Reactive programming and reactive streams

It is important to make a distinction between reactive systems and reactive programming because these two completely different concepts are often confused. Reactive systems are responsive, resilient, elastic, and message driven as per preceding paragraphs. This description shows that reactive systems are an architectural approach to design distributed responsive systems. Reactive programming, however, is a software design approach which focusses on asynchronous data streams. Everything in the application is seen as a stream of data which can be observed (observer pattern). An interesting approach to simplify the challenges of reactive programming are Reactive eXtensions , an “API for asynchronous programming with observable streams”. Reactive Programming can help to build a system based on the principles of the Reactive Manifesto, but the use of reactive programming doesn’t necessarily mean that a system is reactive.
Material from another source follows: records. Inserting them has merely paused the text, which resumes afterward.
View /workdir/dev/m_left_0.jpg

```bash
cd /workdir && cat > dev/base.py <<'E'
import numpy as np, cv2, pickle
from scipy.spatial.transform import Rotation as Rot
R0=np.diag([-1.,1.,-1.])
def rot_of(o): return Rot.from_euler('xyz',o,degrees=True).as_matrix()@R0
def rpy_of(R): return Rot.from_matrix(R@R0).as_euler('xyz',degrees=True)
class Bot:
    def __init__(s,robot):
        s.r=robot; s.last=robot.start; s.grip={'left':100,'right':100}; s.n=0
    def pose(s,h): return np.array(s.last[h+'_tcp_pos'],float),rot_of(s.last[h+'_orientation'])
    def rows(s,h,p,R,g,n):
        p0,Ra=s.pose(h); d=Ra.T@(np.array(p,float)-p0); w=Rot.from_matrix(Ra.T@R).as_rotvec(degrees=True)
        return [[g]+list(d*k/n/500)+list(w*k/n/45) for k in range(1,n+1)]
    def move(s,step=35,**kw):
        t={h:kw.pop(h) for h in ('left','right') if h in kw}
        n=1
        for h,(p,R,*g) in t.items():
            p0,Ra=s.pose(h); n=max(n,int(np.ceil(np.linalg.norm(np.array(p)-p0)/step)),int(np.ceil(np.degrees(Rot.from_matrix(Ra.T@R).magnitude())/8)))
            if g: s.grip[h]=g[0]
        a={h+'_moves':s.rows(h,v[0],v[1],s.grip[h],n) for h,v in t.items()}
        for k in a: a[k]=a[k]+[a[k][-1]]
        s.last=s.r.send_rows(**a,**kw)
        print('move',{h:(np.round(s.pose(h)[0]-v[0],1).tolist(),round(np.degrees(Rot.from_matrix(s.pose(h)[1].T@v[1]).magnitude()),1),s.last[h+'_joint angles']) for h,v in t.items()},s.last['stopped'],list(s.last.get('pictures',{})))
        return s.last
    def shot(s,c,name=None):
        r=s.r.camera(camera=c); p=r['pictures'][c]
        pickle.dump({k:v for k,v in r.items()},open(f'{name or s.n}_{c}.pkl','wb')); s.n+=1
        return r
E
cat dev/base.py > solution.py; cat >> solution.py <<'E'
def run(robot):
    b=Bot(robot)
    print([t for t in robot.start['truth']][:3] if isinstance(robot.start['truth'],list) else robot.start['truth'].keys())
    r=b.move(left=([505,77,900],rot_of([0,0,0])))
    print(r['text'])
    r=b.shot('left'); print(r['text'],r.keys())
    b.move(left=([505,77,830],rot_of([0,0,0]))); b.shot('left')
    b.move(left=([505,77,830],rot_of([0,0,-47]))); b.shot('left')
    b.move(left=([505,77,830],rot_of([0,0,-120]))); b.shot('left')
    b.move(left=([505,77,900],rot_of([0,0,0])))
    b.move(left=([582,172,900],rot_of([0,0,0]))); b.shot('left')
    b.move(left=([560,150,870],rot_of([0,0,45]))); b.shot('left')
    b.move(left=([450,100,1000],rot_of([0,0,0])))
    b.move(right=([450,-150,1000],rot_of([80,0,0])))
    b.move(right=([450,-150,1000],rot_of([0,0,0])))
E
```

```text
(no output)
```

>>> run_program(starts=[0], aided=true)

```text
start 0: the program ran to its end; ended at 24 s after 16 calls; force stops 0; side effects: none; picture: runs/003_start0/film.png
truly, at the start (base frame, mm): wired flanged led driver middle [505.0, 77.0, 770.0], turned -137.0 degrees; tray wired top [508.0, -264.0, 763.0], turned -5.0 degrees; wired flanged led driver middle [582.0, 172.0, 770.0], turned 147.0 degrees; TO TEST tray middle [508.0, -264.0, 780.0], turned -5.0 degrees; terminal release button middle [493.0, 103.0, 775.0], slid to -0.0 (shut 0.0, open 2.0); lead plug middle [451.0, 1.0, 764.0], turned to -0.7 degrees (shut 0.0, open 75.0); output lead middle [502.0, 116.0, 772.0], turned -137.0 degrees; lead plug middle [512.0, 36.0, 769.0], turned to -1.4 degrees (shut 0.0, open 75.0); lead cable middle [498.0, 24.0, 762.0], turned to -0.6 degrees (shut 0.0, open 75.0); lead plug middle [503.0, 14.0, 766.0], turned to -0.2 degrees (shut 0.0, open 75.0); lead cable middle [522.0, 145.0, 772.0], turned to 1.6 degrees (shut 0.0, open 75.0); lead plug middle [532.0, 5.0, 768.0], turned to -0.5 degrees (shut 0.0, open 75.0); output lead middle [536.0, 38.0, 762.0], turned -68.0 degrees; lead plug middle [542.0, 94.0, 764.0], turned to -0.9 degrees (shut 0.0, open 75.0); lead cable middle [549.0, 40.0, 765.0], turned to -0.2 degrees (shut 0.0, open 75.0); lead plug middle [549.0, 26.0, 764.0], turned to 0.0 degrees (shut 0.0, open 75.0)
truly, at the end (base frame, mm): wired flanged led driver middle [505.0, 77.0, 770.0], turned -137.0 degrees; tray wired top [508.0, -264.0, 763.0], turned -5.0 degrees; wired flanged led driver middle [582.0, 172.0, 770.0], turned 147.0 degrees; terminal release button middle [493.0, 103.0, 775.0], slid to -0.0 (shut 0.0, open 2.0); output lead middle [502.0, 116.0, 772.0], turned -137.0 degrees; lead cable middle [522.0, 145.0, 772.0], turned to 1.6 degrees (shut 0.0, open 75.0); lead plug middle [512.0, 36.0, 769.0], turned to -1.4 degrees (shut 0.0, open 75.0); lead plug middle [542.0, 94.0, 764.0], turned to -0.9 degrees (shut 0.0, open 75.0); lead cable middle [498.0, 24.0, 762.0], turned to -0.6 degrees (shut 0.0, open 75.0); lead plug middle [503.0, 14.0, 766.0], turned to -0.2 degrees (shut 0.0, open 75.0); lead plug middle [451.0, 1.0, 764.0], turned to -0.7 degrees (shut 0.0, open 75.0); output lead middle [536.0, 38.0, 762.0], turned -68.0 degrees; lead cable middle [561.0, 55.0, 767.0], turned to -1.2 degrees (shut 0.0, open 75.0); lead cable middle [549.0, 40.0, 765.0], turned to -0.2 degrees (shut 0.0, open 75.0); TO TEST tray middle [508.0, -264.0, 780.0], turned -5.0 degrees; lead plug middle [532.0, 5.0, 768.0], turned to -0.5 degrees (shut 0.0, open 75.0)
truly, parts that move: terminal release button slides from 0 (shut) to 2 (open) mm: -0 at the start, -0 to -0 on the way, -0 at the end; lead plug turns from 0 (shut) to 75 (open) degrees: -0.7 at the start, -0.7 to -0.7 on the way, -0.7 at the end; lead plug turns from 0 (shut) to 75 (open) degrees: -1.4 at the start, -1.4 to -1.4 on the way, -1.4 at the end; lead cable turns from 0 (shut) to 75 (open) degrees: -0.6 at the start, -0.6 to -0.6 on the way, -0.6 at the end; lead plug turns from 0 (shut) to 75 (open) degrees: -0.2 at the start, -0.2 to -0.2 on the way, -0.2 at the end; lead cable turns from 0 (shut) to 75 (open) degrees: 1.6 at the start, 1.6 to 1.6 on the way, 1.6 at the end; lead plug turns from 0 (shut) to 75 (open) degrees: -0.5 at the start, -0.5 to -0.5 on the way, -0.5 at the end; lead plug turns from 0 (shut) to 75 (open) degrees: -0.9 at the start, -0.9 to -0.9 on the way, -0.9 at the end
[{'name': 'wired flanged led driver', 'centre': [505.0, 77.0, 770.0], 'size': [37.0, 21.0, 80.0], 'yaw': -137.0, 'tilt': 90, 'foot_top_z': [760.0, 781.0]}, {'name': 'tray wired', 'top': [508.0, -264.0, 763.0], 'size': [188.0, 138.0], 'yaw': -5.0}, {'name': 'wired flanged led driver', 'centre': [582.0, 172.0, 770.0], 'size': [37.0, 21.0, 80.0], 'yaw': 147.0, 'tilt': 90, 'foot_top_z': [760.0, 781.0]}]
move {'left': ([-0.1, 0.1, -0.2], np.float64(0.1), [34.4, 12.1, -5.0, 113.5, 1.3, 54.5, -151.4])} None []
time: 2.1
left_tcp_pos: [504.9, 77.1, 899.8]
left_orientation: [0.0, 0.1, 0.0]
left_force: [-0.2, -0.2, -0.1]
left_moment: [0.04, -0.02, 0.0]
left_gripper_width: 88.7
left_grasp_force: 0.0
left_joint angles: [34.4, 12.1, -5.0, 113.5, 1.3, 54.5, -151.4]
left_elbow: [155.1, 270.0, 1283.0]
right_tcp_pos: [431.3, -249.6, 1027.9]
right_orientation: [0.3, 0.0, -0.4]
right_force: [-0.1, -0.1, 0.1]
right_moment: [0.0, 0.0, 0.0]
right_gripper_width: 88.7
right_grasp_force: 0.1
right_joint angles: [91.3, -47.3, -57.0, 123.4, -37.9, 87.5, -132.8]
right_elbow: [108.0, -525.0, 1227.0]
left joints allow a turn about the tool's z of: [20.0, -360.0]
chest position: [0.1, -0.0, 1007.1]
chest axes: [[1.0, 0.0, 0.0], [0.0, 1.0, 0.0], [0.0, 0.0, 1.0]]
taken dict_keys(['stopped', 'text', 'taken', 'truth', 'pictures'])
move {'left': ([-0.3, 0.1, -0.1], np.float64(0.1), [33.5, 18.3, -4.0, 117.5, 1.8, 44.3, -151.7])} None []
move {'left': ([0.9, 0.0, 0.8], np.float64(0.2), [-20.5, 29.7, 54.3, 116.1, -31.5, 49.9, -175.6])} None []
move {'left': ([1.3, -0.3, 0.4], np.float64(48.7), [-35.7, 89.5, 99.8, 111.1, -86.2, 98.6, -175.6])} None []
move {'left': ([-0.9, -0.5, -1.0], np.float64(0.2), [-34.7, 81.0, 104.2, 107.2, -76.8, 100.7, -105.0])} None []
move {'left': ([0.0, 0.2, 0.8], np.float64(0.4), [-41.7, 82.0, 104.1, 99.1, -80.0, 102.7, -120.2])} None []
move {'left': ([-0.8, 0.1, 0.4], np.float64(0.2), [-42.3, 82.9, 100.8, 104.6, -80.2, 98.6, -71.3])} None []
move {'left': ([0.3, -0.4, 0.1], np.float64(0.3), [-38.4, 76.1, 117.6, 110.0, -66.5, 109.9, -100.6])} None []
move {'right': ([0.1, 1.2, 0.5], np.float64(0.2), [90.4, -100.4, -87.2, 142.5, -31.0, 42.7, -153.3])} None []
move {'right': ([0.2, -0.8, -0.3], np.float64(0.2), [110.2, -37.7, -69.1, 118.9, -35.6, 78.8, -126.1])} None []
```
Reactive Streams is an initiative to define a standard for asynchronous stream processing with non-blocking backpressure. The main goal of this concept is to control the exchange of streaming data across an asynchronous boundary. Backpressure is an integral part of this model: The recipient is only sent as much data as it can process or buffer in and the receiver explicitly requests the data according to its capacity. This means, the sender may only send as much data as the receiver has requested.

The goal behind the Reactive Streams’ specification is to create the basis for compatible implementations that can communicate with each other. This specification includes a minimal set of interfaces, methods, and protocols, that define operations and entities that are necessary to implement a compatible version.